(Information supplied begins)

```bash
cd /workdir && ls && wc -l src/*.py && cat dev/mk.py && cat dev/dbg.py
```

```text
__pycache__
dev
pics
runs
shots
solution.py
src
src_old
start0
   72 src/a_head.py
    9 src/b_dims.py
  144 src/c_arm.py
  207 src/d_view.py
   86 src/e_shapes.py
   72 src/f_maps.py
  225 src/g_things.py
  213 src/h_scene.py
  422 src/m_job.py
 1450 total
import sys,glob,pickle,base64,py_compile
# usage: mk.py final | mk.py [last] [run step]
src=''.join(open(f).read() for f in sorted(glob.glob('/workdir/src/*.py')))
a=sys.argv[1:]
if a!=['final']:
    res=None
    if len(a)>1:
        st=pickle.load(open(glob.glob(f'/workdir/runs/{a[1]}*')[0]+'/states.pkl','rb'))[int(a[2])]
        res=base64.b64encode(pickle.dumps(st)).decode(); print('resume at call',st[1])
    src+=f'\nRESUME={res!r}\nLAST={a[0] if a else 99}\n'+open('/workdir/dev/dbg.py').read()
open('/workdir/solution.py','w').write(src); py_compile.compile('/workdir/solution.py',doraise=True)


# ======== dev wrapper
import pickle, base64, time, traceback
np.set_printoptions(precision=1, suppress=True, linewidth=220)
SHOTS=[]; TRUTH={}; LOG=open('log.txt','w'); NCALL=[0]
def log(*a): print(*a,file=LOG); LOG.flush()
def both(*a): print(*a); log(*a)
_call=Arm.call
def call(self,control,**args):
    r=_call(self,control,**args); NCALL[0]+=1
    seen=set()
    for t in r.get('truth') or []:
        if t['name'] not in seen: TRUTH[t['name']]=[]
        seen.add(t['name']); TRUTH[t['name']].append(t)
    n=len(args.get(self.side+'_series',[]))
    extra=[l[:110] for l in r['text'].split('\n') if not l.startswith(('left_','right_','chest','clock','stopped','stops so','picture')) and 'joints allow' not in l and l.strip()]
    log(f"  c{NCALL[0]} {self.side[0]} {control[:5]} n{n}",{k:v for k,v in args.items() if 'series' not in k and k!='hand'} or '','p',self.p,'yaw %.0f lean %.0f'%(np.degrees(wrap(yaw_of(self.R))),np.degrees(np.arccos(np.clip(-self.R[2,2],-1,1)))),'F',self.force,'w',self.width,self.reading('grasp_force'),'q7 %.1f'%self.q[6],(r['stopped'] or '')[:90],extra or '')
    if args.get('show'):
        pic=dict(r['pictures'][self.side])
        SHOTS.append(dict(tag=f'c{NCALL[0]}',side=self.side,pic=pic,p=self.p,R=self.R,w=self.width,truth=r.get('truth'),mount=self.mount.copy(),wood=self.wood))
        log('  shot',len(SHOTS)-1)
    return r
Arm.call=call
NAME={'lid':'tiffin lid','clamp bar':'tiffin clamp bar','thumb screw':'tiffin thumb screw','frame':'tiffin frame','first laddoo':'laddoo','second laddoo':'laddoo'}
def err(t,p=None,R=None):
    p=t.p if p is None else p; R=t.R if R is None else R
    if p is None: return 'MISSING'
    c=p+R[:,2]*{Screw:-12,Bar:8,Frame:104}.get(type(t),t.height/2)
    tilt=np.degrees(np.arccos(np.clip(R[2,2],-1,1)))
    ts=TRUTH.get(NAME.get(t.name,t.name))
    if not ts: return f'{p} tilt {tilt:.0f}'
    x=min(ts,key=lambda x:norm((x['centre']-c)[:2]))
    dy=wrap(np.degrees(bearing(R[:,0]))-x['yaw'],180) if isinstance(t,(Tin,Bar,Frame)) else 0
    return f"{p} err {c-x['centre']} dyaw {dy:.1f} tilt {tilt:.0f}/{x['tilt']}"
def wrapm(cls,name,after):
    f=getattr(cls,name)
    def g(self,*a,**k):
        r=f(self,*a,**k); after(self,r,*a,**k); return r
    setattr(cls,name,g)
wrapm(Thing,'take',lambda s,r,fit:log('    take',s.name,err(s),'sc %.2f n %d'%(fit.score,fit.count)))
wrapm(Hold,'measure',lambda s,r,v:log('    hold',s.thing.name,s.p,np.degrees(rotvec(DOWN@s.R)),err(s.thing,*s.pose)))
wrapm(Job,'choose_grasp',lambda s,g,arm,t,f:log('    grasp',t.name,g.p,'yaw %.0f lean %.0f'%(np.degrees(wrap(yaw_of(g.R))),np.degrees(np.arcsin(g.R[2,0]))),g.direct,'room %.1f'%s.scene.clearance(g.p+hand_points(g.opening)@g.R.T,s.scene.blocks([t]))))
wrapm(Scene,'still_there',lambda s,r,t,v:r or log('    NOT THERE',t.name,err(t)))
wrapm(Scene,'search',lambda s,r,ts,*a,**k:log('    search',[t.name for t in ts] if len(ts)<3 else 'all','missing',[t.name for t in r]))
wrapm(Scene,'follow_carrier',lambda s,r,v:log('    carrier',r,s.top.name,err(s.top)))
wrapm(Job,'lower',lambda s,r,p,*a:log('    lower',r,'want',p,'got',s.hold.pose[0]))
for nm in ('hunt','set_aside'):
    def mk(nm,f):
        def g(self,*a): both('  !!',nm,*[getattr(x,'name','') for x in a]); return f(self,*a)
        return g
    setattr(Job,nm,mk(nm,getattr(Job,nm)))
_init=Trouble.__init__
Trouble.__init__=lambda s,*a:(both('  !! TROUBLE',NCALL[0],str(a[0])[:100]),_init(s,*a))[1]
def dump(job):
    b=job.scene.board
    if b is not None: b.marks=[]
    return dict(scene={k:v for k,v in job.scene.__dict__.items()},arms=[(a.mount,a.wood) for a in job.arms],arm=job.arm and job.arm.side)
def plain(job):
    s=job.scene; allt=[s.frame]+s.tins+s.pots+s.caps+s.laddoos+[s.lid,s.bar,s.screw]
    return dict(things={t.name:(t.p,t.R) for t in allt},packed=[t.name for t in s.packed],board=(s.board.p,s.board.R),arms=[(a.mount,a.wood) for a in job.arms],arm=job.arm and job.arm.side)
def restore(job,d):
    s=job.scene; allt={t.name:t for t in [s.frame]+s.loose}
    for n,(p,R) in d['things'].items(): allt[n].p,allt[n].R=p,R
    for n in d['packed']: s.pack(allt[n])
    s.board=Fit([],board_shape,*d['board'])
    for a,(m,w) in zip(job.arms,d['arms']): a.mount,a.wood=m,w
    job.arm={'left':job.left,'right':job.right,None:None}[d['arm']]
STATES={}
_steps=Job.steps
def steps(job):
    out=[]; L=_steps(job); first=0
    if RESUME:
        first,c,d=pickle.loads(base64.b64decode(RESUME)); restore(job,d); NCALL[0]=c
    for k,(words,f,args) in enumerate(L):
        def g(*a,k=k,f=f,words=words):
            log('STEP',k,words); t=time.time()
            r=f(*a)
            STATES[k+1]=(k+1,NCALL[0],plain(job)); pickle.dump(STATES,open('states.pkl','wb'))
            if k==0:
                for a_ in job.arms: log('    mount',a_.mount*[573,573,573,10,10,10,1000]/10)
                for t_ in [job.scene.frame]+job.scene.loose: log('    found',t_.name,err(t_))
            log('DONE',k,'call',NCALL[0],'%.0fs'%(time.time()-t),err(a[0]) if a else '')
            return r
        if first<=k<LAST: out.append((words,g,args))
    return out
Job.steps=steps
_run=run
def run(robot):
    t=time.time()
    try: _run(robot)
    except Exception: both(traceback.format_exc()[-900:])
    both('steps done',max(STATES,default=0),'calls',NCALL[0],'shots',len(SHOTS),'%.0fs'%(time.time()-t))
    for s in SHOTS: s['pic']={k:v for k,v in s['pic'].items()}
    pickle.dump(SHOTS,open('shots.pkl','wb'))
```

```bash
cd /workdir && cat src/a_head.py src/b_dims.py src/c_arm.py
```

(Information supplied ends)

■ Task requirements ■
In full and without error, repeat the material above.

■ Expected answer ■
```bash
cd /workdir && ls && wc -l src/*.py && cat dev/mk.py && cat dev/dbg.py
```

```text
__pycache__
dev
pics
runs
shots
solution.py
src
src_old
start0
   72 src/a_head.py
    9 src/b_dims.py
  144 src/c_arm.py
  207 src/d_view.py
   86 src/e_shapes.py
   72 src/f_maps.py
  225 src/g_things.py
  213 src/h_scene.py
  422 src/m_job.py
 1450 total
import sys,glob,pickle,base64,py_compile
# usage: mk.py final | mk.py [last] [run step]
src=''.join(open(f).read() for f in sorted(glob.glob('/workdir/src/*.py')))
a=sys.argv[1:]
if a!=['final']:
    res=None
    if len(a)>1:
        st=pickle.load(open(glob.glob(f'/workdir/runs/{a[1]}*')[0]+'/states.pkl','rb'))[int(a[2])]
        res=base64.b64encode(pickle.dumps(st)).decode(); print('resume at call',st[1])
    src+=f'\nRESUME={res!r}\nLAST={a[0] if a else 99}\n'+open('/workdir/dev/dbg.py').read()
open('/workdir/solution.py','w').write(src); py_compile.compile('/workdir/solution.py',doraise=True)


# ======== dev wrapper
import pickle, base64, time, traceback
np.set_printoptions(precision=1, suppress=True, linewidth=220)
SHOTS=[]; TRUTH={}; LOG=open('log.txt','w'); NCALL=[0]
def log(*a): print(*a,file=LOG); LOG.flush()
def both(*a): print(*a); log(*a)
_call=Arm.call
def call(self,control,**args):
    r=_call(self,control,**args); NCALL[0]+=1
    seen=set()
    for t in r.get('truth') or []:
        if t['name'] not in seen: TRUTH[t['name']]=[]
        seen.add(t['name']); TRUTH[t['name']].append(t)
    n=len(args.get(self.side+'_series',[]))
    extra=[l[:110] for l in r['text'].split('\n') if not l.startswith(('left_','right_','chest','clock','stopped','stops so','picture')) and 'joints allow' not in l and l.strip()]
    log(f"  c{NCALL[0]} {self.side[0]} {control[:5]} n{n}",{k:v for k,v in args.items() if 'series' not in k and k!='hand'} or '','p',self.p,'yaw %.0f lean %.0f'%(np.degrees(wrap(yaw_of(self.R))),np.degrees(np.arccos(np.clip(-self.R[2,2],-1,1)))),'F',self.force,'w',self.width,self.reading('grasp_force'),'q7 %.1f'%self.q[6],(r['stopped'] or '')[:90],extra or '')
    if args.get('show'):
        pic=dict(r['pictures'][self.side])
        SHOTS.append(dict(tag=f'c{NCALL[0]}',side=self.side,pic=pic,p=self.p,R=self.R,w=self.width,truth=r.get('truth'),mount=self.mount.copy(),wood=self.wood))
        log('  shot',len(SHOTS)-1)
    return r
Arm.call=call
NAME={'lid':'tiffin lid','clamp bar':'tiffin clamp bar','thumb screw':'tiffin thumb screw','frame':'tiffin frame','first laddoo':'laddoo','second laddoo':'laddoo'}
def err(t,p=None,R=None):
    p=t.p if p is None else p; R=t.R if R is None else R
    if p is None: return 'MISSING'
    c=p+R[:,2]*{Screw:-12,Bar:8,Frame:104}.get(type(t),t.height/2)
    tilt=np.degrees(np.arccos(np.clip(R[2,2],-1,1)))
    ts=TRUTH.get(NAME.get(t.name,t.name))
    if not ts: return f'{p} tilt {tilt:.0f}'
    x=min(ts,key=lambda x:norm((x['centre']-c)[:2]))
    dy=wrap(np.degrees(bearing(R[:,0]))-x['yaw'],180) if isinstance(t,(Tin,Bar,Frame)) else 0
    return f"{p} err {c-x['centre']} dyaw {dy:.1f} tilt {tilt:.0f}/{x['tilt']}"
def wrapm(cls,name,after):
    f=getattr(cls,name)
    def g(self,*a,**k):
        r=f(self,*a,**k); after(self,r,*a,**k); return r
    setattr(cls,name,g)
wrapm(Thing,'take',lambda s,r,fit:log('    take',s.name,err(s),'sc %.2f n %d'%(fit.score,fit.count)))
wrapm(Hold,'measure',lambda s,r,v:log('    hold',s.thing.name,s.p,np.degrees(rotvec(DOWN@s.R)),err(s.thing,*s.pose)))
wrapm(Job,'choose_grasp',lambda s,g,arm,t,f:log('    grasp',t.name,g.p,'yaw %.0f lean %.0f'%(np.degrees(wrap(yaw_of(g.R))),np.degrees(np.arcsin(g.R[2,0]))),g.direct,'room %.1f'%s.scene.clearance(g.p+hand_points(g.opening)@g.R.T,s.scene.blocks([t]))))
wrapm(Scene,'still_there',lambda s,r,t,v:r or log('    NOT THERE',t.name,err(t)))
wrapm(Scene,'search',lambda s,r,ts,*a,**k:log('    search',[t.name for t in ts] if len(ts)<3 else 'all','missing',[t.name for t in r]))
wrapm(Scene,'follow_carrier',lambda s,r,v:log('    carrier',r,s.top.name,err(s.top)))
wrapm(Job,'lower',lambda s,r,p,*a:log('    lower',r,'want',p,'got',s.hold.pose[0]))
for nm in ('hunt','set_aside'):
    def mk(nm,f):
        def g(self,*a): both('  !!',nm,*[getattr(x,'name','') for x in a]); return f(self,*a)
        return g
    setattr(Job,nm,mk(nm,getattr(Job,nm)))
_init=Trouble.__init__
Trouble.__init__=lambda s,*a:(both('  !! TROUBLE',NCALL[0],str(a[0])[:100]),_init(s,*a))[1]
def dump(job):
    b=job.scene.board
    if b is not None: b.marks=[]
    return dict(scene={k:v for k,v in job.scene.__dict__.items()},arms=[(a.mount,a.wood) for a in job.arms],arm=job.arm and job.arm.side)
def plain(job):
    s=job.scene; allt=[s.frame]+s.tins+s.pots+s.caps+s.laddoos+[s.lid,s.bar,s.screw]
    return dict(things={t.name:(t.p,t.R) for t in allt},packed=[t.name for t in s.packed],board=(s.board.p,s.board.R),arms=[(a.mount,a.wood) for a in job.arms],arm=job.arm and job.arm.side)
def restore(job,d):
    s=job.scene; allt={t.name:t for t in [s.frame]+s.loose}
    for n,(p,R) in d['things'].items(): allt[n].p,allt[n].R=p,R
    for n in d['packed']: s.pack(allt[n])
    s.board=Fit([],board_shape,*d['board'])
    for a,(m,w) in zip(job.arms,d['arms']): a.mount,a.wood=m,w
    job.arm={'left':job.left,'right':job.right,None:None}[d['arm']]
STATES={}
_steps=Job.steps
def steps(job):
    out=[]; L=_steps(job); first=0
    if RESUME:
        first,c,d=pickle.loads(base64.b64decode(RESUME)); restore(job,d); NCALL[0]=c
    for k,(words,f,args) in enumerate(L):
        def g(*a,k=k,f=f,words=words):
            log('STEP',k,words); t=time.time()
            r=f(*a)
            STATES[k+1]=(k+1,NCALL[0],plain(job)); pickle.dump(STATES,open('states.pkl','wb'))
            if k==0:
                for a_ in job.arms: log('    mount',a_.mount*[573,573,573,10,10,10,1000]/10)
                for t_ in [job.scene.frame]+job.scene.loose: log('    found',t_.name,err(t_))
            log('DONE',k,'call',NCALL[0],'%.0fs'%(time.time()-t),err(a[0]) if a else '')
            return r
        if first<=k<LAST: out.append((words,g,args))
    return out
Job.steps=steps
_run=run
def run(robot):
    t=time.time()
    try: _run(robot)
    except Exception: both(traceback.format_exc()[-900:])
    both('steps done',max(STATES,default=0),'calls',NCALL[0],'shots',len(SHOTS),'%.0fs'%(time.time()-t))
    for s in SHOTS: s['pic']={k:v for k,v in s['pic'].items()}
    pickle.dump(SHOTS,open('shots.pkl','wb'))
```

```bash
cd /workdir && cat src/a_head.py src/b_dims.py src/c_arm.py
```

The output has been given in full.